When people asked how he did it, Feynman claimed that his secret weapon was not his intelligence, but rather a strategy he learned in high school. According to Feynman, his high school physics teacher asked him to stay after class one day and gave him a challenge.
“Feynman,” the teacher said, “you talk too much and you make too much noise. I know why. You’re bored. So I’m going to give you a book. You go up there in the back, in the corner, and study this book, and when you know everything that’s in this book, you can talk again.”
So each day, Feynman would hide in the back of the classroom and study the book—Advanced Calculus by Woods—while the rest of the class continued with their regular lessons. And it was while studying this old calculus textbook that Feynman began to develop his own set of mental models.
“That book showed how to differentiate parameters under the integral sign,” Feynman wrote. “It turns out that’s not taught very much in the universities; they don’t emphasize it. But I caught on how to use that method, and I used that one damn tool again and again. So because I was self-taught using that book, I had peculiar methods of doing integrals.”
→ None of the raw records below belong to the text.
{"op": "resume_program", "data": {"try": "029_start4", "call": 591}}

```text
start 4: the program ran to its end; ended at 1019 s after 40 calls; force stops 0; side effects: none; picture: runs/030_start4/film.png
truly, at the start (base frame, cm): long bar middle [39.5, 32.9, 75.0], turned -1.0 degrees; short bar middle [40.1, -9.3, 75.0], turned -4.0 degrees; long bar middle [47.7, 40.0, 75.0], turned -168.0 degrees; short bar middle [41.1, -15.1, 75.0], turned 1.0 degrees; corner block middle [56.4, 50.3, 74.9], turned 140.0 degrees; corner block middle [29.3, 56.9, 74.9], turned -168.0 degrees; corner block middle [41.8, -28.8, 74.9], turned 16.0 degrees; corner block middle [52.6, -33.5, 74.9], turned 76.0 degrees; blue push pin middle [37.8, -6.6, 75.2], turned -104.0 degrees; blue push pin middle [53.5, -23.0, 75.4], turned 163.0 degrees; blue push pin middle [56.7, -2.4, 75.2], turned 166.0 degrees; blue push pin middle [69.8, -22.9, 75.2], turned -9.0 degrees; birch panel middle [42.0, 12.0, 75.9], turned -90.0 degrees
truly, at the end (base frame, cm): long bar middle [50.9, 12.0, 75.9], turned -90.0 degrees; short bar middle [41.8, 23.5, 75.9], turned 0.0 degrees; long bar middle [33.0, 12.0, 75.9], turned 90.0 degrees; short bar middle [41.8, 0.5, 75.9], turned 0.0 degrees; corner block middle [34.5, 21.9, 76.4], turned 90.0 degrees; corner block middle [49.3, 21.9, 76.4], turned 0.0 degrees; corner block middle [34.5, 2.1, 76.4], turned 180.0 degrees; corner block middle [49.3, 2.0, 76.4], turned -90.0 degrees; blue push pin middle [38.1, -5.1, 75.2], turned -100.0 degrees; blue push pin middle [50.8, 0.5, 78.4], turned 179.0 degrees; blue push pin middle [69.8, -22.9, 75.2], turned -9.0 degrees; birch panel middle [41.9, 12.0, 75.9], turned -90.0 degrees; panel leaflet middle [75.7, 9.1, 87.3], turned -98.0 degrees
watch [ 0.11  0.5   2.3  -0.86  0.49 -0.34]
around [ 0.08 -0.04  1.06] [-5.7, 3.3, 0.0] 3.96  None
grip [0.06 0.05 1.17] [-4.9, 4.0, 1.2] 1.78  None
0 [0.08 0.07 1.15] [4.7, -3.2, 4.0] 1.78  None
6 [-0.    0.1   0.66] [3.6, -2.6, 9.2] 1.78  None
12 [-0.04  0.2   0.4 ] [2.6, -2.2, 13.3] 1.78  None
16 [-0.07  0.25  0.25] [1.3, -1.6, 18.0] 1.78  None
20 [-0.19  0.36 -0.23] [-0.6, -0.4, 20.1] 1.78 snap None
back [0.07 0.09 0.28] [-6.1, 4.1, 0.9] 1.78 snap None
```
“The result was, when the guys at MIT or Princeton had trouble doing a certain integral, it was because they couldn’t do it with the standard methods they had learned in school. If it was a contour integration, they would have found it; if it was a simple series expansion, they would have found it. Then I come along and try differentiating under the integral sign, and often it worked. So I got a great reputation for doing integrals, only because my box of tools was different from everybody else’s, and they had tried all their tools on it before giving the problem to me.”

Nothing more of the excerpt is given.